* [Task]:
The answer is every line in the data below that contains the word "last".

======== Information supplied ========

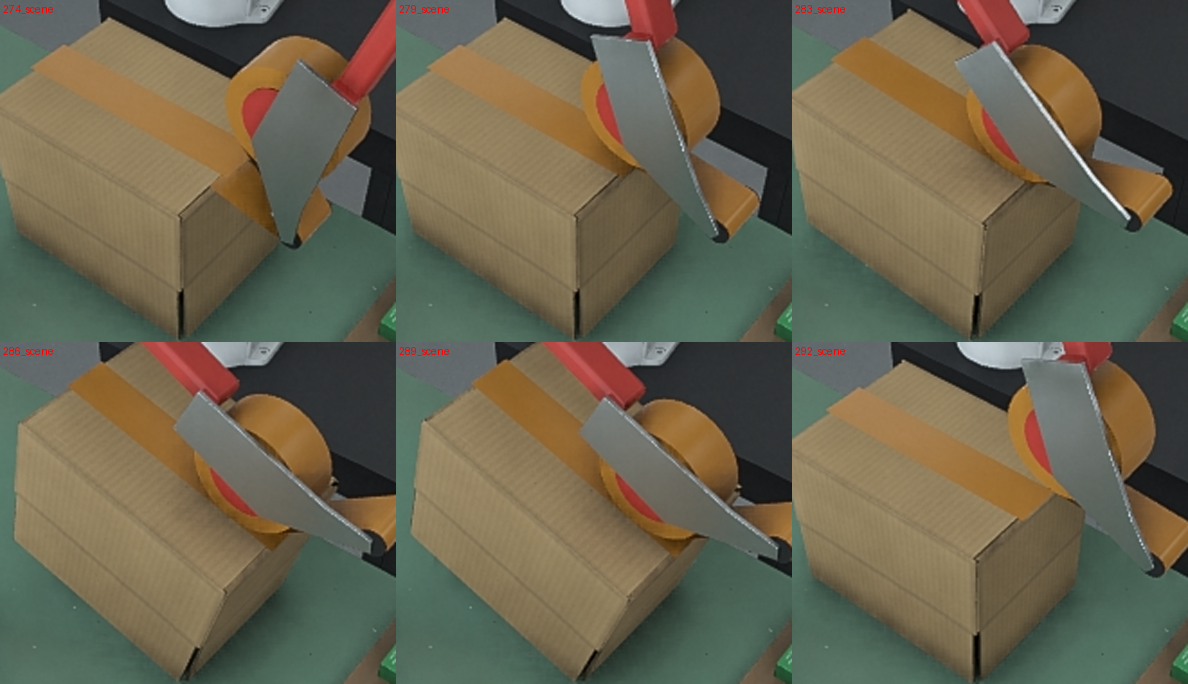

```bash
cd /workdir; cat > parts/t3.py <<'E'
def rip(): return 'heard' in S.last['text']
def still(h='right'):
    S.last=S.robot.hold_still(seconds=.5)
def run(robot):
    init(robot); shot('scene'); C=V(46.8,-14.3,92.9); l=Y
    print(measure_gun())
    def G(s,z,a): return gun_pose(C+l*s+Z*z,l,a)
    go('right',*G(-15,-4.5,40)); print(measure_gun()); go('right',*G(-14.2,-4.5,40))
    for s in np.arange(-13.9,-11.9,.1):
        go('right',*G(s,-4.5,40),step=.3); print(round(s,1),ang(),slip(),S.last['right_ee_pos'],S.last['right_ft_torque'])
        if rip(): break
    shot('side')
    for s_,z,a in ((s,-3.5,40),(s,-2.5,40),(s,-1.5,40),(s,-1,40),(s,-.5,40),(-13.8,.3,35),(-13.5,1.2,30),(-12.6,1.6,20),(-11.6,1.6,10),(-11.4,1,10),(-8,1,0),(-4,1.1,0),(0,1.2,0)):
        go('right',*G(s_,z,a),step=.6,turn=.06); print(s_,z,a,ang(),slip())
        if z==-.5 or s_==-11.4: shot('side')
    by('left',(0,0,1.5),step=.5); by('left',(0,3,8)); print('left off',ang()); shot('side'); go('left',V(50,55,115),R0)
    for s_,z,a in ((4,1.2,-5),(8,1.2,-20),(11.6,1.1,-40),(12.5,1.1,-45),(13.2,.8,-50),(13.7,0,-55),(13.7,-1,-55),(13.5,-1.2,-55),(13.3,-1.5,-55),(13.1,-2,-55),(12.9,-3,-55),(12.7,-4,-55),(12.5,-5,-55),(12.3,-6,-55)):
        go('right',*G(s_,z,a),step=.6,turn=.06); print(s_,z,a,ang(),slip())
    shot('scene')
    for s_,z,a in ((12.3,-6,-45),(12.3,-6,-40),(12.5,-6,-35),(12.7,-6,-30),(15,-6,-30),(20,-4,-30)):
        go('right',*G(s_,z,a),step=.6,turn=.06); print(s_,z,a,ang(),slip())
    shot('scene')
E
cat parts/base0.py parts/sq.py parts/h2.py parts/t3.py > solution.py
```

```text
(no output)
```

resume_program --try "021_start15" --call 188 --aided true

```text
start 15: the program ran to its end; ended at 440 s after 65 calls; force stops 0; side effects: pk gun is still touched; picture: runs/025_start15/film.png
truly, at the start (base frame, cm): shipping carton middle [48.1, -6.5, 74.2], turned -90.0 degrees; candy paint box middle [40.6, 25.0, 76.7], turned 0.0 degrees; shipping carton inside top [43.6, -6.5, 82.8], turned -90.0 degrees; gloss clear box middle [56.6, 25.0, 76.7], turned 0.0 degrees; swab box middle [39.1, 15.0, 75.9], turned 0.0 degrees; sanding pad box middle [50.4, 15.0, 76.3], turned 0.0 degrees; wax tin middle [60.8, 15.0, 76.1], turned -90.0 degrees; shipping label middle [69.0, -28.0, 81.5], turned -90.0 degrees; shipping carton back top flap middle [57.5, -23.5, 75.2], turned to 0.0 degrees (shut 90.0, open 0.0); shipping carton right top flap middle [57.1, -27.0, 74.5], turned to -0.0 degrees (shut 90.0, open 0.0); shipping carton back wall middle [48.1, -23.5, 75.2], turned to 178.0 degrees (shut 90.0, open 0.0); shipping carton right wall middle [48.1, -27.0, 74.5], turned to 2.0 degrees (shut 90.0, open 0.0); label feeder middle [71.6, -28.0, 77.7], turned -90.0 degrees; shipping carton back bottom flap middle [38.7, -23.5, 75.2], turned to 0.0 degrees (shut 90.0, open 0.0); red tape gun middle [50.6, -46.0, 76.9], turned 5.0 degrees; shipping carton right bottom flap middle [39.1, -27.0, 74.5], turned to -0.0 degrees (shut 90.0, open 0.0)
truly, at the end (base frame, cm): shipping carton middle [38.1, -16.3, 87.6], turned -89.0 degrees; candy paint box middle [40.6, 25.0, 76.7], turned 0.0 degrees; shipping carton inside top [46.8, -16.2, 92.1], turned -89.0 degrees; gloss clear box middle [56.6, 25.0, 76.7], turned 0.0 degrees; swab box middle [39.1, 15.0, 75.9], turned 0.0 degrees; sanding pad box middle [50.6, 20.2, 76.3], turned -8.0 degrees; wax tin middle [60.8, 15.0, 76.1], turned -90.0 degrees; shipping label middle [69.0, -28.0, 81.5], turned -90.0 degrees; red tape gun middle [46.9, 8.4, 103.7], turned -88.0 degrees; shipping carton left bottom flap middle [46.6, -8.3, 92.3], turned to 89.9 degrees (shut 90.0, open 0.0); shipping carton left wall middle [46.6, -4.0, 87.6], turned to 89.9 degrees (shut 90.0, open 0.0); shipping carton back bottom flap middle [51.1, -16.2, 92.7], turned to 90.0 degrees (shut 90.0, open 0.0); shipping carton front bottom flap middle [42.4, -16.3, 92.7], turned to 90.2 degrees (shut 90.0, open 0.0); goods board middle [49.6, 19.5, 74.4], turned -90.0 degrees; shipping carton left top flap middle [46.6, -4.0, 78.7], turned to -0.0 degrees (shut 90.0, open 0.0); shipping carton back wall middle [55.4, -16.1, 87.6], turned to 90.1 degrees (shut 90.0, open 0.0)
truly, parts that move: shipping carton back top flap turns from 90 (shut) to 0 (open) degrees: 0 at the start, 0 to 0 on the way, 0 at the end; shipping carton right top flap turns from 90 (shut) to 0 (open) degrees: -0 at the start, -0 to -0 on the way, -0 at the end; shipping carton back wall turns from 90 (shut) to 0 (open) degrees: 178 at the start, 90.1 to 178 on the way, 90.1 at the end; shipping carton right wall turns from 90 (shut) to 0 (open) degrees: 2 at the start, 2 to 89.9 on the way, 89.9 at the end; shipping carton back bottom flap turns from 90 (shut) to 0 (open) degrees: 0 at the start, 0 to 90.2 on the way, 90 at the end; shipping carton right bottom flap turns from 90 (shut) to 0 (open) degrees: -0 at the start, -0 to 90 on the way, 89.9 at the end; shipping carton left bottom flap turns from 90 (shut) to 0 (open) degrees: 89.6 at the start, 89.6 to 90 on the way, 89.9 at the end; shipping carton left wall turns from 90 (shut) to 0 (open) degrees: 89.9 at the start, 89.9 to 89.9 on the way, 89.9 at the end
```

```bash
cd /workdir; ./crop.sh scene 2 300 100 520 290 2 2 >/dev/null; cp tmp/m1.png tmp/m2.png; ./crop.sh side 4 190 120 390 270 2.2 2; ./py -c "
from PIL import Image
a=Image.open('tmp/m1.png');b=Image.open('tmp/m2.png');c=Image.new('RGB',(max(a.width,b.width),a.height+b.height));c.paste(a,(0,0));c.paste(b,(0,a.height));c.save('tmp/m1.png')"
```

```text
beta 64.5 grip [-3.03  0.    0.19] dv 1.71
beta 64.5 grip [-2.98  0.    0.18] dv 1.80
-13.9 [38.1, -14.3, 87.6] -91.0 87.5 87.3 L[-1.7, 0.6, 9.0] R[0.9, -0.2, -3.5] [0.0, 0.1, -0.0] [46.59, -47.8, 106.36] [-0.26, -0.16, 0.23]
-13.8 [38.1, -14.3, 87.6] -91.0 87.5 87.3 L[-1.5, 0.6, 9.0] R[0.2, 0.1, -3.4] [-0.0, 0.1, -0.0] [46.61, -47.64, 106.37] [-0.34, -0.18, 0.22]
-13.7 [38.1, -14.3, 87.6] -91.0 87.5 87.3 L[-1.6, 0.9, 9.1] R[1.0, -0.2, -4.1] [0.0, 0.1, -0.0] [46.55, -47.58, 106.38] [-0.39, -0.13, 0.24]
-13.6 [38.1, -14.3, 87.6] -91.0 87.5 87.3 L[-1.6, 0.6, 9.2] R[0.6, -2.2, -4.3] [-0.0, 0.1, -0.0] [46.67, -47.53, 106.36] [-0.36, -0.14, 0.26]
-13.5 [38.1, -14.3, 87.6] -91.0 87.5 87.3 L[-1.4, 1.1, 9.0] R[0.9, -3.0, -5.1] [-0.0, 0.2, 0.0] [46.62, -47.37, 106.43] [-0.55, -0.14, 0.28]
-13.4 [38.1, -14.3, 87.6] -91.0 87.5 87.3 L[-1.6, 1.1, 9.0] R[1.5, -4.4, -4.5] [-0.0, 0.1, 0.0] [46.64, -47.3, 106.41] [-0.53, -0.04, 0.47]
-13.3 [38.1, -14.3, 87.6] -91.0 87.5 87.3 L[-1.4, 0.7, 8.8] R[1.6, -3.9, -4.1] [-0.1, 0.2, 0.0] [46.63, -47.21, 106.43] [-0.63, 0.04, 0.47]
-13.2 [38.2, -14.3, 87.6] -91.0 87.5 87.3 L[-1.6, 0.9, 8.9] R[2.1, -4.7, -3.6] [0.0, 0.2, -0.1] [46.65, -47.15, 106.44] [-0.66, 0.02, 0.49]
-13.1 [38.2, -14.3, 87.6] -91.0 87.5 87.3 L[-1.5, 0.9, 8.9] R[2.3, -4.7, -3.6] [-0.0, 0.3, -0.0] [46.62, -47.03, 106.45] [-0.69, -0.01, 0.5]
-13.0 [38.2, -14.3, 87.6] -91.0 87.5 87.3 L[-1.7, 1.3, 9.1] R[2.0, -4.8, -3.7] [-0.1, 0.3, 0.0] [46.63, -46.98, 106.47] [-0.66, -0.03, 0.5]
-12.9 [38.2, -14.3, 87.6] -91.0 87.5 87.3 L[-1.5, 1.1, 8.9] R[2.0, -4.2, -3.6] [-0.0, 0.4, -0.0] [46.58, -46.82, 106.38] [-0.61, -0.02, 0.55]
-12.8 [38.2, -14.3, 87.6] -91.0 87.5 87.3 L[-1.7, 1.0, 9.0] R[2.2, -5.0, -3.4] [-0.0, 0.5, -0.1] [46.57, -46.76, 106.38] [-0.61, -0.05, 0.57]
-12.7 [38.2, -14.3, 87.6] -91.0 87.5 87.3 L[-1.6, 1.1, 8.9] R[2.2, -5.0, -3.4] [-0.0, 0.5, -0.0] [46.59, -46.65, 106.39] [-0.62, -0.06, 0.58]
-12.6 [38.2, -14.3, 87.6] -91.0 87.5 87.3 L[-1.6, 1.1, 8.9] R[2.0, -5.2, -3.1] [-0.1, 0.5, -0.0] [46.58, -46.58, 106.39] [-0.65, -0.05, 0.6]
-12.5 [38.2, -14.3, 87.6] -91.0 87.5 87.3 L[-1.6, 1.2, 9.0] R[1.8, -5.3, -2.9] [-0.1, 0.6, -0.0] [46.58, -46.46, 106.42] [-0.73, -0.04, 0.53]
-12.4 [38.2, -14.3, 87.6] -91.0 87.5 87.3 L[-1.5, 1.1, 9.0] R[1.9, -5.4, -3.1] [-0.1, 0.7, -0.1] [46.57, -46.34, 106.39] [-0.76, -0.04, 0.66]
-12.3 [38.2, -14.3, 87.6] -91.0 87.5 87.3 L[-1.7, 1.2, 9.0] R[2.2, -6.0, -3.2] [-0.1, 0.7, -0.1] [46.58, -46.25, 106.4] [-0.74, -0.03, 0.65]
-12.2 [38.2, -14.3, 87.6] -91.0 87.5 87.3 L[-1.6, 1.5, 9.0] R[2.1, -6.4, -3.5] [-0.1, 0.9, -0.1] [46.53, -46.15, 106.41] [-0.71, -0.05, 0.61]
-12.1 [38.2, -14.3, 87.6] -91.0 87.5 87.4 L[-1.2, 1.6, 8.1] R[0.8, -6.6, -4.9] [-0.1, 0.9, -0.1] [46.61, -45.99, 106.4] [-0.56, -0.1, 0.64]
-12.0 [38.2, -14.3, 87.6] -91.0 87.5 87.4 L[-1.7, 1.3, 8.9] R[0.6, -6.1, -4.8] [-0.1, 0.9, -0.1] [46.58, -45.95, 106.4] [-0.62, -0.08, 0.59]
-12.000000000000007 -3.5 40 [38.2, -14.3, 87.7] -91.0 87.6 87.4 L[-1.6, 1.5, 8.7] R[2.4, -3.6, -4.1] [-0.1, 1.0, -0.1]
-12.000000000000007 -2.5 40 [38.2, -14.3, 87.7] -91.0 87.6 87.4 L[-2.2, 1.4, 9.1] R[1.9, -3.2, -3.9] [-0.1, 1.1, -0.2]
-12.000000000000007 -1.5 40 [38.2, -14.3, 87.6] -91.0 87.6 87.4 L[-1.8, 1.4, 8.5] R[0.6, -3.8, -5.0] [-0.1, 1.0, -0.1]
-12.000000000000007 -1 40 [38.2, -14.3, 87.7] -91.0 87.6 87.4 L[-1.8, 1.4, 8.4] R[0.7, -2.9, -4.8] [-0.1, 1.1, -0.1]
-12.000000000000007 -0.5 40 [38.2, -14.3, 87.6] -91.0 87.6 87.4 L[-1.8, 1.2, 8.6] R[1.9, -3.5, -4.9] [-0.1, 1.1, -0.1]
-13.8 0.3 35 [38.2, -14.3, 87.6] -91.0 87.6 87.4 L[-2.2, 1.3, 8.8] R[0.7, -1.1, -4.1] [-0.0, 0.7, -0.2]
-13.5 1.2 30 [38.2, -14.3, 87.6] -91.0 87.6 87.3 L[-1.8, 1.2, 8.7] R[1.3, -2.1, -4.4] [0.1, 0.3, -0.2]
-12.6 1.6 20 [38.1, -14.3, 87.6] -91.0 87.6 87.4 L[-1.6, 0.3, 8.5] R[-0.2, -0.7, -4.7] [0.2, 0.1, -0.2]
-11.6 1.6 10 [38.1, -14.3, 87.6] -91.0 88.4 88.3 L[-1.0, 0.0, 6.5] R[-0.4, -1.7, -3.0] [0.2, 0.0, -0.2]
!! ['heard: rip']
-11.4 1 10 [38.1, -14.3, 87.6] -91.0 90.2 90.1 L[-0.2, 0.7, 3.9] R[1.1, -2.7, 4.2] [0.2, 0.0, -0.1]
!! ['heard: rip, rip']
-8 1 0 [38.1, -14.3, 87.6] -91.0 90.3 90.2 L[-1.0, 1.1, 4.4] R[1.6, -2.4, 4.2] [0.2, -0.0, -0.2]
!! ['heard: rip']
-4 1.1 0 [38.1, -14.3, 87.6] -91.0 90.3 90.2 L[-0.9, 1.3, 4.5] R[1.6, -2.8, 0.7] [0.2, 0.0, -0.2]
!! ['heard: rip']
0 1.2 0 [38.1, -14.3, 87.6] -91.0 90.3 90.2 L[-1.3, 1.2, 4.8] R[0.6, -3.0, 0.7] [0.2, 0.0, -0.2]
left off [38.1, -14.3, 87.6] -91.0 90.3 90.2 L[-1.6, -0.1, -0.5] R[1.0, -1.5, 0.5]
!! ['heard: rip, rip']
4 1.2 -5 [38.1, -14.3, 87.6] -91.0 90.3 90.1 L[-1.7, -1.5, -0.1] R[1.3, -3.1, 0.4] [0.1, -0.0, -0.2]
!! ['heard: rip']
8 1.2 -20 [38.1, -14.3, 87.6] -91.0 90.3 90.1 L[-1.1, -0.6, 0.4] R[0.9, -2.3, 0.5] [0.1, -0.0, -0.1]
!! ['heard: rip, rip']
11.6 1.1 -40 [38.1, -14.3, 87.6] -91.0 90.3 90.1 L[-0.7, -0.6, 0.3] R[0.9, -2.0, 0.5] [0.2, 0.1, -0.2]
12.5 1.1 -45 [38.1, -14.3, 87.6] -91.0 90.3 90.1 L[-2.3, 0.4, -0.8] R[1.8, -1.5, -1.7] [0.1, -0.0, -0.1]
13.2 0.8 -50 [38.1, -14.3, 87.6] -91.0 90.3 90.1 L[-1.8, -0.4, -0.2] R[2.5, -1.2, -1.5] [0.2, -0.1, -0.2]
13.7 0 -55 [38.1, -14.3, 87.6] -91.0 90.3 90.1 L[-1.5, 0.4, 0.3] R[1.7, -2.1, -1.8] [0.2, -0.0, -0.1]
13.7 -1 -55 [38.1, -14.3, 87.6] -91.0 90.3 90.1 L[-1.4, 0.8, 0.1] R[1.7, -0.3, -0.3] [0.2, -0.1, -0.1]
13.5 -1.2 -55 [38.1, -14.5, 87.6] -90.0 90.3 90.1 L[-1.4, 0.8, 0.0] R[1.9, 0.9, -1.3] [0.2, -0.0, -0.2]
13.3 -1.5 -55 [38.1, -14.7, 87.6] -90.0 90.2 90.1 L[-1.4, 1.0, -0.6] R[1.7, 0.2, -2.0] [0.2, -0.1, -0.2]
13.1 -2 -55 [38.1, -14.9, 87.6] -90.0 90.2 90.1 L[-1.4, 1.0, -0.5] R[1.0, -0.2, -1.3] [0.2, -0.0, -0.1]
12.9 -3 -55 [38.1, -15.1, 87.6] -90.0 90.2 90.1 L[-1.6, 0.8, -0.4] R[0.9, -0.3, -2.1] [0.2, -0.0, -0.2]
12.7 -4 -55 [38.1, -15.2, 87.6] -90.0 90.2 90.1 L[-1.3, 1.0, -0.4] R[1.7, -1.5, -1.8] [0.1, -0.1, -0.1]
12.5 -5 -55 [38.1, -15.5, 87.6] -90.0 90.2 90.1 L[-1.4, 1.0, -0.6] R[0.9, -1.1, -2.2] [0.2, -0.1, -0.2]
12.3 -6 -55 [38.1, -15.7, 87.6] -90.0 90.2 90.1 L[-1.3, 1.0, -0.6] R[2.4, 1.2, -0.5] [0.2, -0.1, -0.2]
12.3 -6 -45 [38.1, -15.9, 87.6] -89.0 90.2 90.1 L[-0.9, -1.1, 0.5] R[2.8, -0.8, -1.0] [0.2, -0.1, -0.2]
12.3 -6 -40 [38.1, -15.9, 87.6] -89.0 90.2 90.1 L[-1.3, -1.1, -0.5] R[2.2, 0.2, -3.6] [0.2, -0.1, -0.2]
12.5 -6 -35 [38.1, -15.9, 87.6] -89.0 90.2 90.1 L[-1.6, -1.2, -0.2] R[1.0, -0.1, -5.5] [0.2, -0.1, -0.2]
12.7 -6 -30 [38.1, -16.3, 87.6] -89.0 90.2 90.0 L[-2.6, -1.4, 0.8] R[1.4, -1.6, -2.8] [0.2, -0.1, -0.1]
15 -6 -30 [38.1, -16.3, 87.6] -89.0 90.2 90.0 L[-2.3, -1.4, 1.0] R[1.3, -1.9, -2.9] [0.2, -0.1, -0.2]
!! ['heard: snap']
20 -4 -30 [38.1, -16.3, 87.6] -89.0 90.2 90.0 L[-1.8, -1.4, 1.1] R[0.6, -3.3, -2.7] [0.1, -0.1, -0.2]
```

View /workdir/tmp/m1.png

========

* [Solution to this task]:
def rip(): return 'heard' in S.last['text']
    S.last=S.robot.hold_still(seconds=.5)
        go('right',*G(s,-4.5,40),step=.3); print(round(s,1),ang(),slip(),S.last['right_ee_pos'],S.last['right_ft_torque'])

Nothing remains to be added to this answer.